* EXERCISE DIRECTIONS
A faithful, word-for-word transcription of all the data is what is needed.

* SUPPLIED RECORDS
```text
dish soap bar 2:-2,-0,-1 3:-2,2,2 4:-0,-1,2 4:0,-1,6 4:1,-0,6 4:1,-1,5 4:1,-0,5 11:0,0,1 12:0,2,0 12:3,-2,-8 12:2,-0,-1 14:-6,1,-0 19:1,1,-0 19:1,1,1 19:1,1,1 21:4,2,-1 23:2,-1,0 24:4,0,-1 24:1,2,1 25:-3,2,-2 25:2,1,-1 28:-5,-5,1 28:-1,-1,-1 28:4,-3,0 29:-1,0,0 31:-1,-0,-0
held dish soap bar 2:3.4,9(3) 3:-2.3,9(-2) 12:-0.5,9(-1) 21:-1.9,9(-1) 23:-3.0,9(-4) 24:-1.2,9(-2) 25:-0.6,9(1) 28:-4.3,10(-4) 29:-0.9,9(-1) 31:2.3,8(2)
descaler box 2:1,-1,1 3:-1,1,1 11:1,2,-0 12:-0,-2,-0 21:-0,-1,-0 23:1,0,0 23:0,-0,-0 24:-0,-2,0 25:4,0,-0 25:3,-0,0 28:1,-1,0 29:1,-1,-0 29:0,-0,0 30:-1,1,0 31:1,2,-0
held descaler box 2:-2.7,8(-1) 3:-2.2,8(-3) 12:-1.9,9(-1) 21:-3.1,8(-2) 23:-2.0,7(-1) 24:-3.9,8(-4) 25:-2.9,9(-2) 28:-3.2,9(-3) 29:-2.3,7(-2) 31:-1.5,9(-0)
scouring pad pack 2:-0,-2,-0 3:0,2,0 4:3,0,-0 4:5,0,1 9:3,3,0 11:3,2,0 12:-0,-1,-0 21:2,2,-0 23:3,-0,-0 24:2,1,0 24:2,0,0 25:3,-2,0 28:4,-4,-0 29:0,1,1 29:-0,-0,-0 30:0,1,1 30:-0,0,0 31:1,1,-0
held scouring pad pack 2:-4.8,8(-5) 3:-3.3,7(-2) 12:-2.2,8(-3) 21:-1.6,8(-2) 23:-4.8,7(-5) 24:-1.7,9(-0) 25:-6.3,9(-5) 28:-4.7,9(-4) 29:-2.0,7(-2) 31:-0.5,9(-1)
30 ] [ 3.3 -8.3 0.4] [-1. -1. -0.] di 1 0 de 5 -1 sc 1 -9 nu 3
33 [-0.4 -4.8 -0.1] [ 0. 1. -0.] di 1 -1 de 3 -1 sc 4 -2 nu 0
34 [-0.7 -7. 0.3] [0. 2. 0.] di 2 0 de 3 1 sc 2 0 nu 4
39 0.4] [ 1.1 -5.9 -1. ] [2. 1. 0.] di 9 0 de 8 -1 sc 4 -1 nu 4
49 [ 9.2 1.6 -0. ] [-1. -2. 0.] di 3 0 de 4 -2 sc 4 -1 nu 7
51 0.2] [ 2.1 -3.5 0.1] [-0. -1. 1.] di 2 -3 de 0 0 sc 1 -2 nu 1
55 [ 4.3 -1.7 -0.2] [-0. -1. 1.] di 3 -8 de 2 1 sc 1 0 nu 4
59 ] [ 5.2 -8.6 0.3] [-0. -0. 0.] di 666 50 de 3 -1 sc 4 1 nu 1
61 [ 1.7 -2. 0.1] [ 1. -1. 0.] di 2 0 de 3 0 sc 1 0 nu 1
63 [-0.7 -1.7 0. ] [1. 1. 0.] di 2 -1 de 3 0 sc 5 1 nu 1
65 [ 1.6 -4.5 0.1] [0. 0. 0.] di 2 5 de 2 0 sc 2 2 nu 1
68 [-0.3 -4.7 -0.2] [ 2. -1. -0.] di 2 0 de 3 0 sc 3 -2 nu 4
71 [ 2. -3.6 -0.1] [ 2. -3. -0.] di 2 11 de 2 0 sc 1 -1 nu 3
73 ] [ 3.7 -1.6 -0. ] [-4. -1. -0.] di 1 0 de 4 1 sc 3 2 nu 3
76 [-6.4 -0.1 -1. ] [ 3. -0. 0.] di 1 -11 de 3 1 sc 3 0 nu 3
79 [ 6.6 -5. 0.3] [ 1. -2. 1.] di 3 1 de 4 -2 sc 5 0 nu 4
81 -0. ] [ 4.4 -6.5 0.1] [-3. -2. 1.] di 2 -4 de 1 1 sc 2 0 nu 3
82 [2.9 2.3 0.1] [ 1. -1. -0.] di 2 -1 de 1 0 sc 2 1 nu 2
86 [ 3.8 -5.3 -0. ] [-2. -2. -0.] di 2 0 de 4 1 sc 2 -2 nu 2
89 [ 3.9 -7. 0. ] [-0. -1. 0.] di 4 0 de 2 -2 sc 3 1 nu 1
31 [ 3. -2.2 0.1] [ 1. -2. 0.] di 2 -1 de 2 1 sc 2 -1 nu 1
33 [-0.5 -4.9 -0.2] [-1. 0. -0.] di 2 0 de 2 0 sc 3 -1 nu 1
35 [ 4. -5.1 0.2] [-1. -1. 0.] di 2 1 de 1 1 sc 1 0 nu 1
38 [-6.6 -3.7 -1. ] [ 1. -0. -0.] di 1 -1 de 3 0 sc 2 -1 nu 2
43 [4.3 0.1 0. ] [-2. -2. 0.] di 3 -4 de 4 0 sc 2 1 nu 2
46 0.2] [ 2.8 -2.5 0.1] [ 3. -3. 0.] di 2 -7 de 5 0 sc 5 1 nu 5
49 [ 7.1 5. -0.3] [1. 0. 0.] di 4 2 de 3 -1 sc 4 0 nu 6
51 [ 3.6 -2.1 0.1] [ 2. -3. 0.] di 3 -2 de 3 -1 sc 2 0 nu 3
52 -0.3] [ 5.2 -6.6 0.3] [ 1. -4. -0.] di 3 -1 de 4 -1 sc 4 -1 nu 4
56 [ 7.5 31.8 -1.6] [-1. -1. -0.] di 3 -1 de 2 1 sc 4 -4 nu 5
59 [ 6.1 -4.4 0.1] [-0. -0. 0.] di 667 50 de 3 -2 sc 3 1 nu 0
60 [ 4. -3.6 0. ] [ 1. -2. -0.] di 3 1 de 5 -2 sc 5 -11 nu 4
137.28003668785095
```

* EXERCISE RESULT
```text
dish soap bar 2:-2,-0,-1 3:-2,2,2 4:-0,-1,2 4:0,-1,6 4:1,-0,6 4:1,-1,5 4:1,-0,5 11:0,0,1 12:0,2,0 12:3,-2,-8 12:2,-0,-1 14:-6,1,-0 19:1,1,-0 19:1,1,1 19:1,1,1 21:4,2,-1 23:2,-1,0 24:4,0,-1 24:1,2,1 25:-3,2,-2 25:2,1,-1 28:-5,-5,1 28:-1,-1,-1 28:4,-3,0 29:-1,0,0 31:-1,-0,-0
held dish soap bar 2:3.4,9(3) 3:-2.3,9(-2) 12:-0.5,9(-1) 21:-1.9,9(-1) 23:-3.0,9(-4) 24:-1.2,9(-2) 25:-0.6,9(1) 28:-4.3,10(-4) 29:-0.9,9(-1) 31:2.3,8(2)
descaler box 2:1,-1,1 3:-1,1,1 11:1,2,-0 12:-0,-2,-0 21:-0,-1,-0 23:1,0,0 23:0,-0,-0 24:-0,-2,0 25:4,0,-0 25:3,-0,0 28:1,-1,0 29:1,-1,-0 29:0,-0,0 30:-1,1,0 31:1,2,-0
held descaler box 2:-2.7,8(-1) 3:-2.2,8(-3) 12:-1.9,9(-1) 21:-3.1,8(-2) 23:-2.0,7(-1) 24:-3.9,8(-4) 25:-2.9,9(-2) 28:-3.2,9(-3) 29:-2.3,7(-2) 31:-1.5,9(-0)
scouring pad pack 2:-0,-2,-0 3:0,2,0 4:3,0,-0 4:5,0,1 9:3,3,0 11:3,2,0 12:-0,-1,-0 21:2,2,-0 23:3,-0,-0 24:2,1,0 24:2,0,0 25:3,-2,0 28:4,-4,-0 29:0,1,1 29:-0,-0,-0 30:0,1,1 30:-0,0,0 31:1,1,-0
held scouring pad pack 2:-4.8,8(-5) 3:-3.3,7(-2) 12:-2.2,8(-3) 21:-1.6,8(-2) 23:-4.8,7(-5) 24:-1.7,9(-0) 25:-6.3,9(-5) 28:-4.7,9(-4) 29:-2.0,7(-2) 31:-0.5,9(-1)
30 ] [ 3.3 -8.3 0.4] [-1. -1. -0.] di 1 0 de 5 -1 sc 1 -9 nu 3
33 [-0.4 -4.8 -0.1] [ 0. 1. -0.] di 1 -1 de 3 -1 sc 4 -2 nu 0
34 [-0.7 -7. 0.3] [0. 2. 0.] di 2 0 de 3 1 sc 2 0 nu 4
39 0.4] [ 1.1 -5.9 -1. ] [2. 1. 0.] di 9 0 de 8 -1 sc 4 -1 nu 4
49 [ 9.2 1.6 -0. ] [-1. -2. 0.] di 3 0 de 4 -2 sc 4 -1 nu 7
51 0.2] [ 2.1 -3.5 0.1] [-0. -1. 1.] di 2 -3 de 0 0 sc 1 -2 nu 1
55 [ 4.3 -1.7 -0.2] [-0. -1. 1.] di 3 -8 de 2 1 sc 1 0 nu 4
59 ] [ 5.2 -8.6 0.3] [-0. -0. 0.] di 666 50 de 3 -1 sc 4 1 nu 1
61 [ 1.7 -2. 0.1] [ 1. -1. 0.] di 2 0 de 3 0 sc 1 0 nu 1
63 [-0.7 -1.7 0. ] [1. 1. 0.] di 2 -1 de 3 0 sc 5 1 nu 1
65 [ 1.6 -4.5 0.1] [0. 0. 0.] di 2 5 de 2 0 sc 2 2 nu 1
68 [-0.3 -4.7 -0.2] [ 2. -1. -0.] di 2 0 de 3 0 sc 3 -2 nu 4
71 [ 2. -3.6 -0.1] [ 2. -3. -0.] di 2 11 de 2 0 sc 1 -1 nu 3
73 ] [ 3.7 -1.6 -0. ] [-4. -1. -0.] di 1 0 de 4 1 sc 3 2 nu 3
76 [-6.4 -0.1 -1. ] [ 3. -0. 0.] di 1 -11 de 3 1 sc 3 0 nu 3
79 [ 6.6 -5. 0.3] [ 1. -2. 1.] di 3 1 de 4 -2 sc 5 0 nu 4
81 -0. ] [ 4.4 -6.5 0.1] [-3. -2. 1.] di 2 -4 de 1 1 sc 2 0 nu 3
82 [2.9 2.3 0.1] [ 1. -1. -0.] di 2 -1 de 1 0 sc 2 1 nu 2
86 [ 3.8 -5.3 -0. ] [-2. -2. -0.] di 2 0 de 4 1 sc 2 -2 nu 2
89 [ 3.9 -7. 0. ] [-0. -1. 0.] di 4 0 de 2 -2 sc 3 1 nu 1
31 [ 3. -2.2 0.1] [ 1. -2. 0.] di 2 -1 de 2 1 sc 2 -1 nu 1
33 [-0.5 -4.9 -0.2] [-1. 0. -0.] di 2 0 de 2 0 sc 3 -1 nu 1
35 [ 4. -5.1 0.2] [-1. -1. 0.] di 2 1 de 1 1 sc 1 0 nu 1
38 [-6.6 -3.7 -1. ] [ 1. -0. -0.] di 1 -1 de 3 0 sc 2 -1 nu 2
43 [4.3 0.1 0. ] [-2. -2. 0.] di 3 -4 de 4 0 sc 2 1 nu 2
46 0.2] [ 2.8 -2.5 0.1] [ 3. -3. 0.] di 2 -7 de 5 0 sc 5 1 nu 5
49 [ 7.1 5. -0.3] [1. 0. 0.] di 4 2 de 3 -1 sc 4 0 nu 6
51 [ 3.6 -2.1 0.1] [ 2. -3. 0.] di 3 -2 de 3 -1 sc 2 0 nu 3
52 -0.3] [ 5.2 -6.6 0.3] [ 1. -4. -0.] di 3 -1 de 4 -1 sc 4 -1 nu 4
56 [ 7.5 31.8 -1.6] [-1. -1. -0.] di 3 -1 de 2 1 sc 4 -4 nu 5
59 [ 6.1 -4.4 0.1] [-0. -0. 0.] di 667 50 de 3 -2 sc 3 1 nu 0
60 [ 4. -3.6 0. ] [ 1. -2. -0.] di 3 1 de 5 -2 sc 5 -11 nu 4
137.28003668785095
```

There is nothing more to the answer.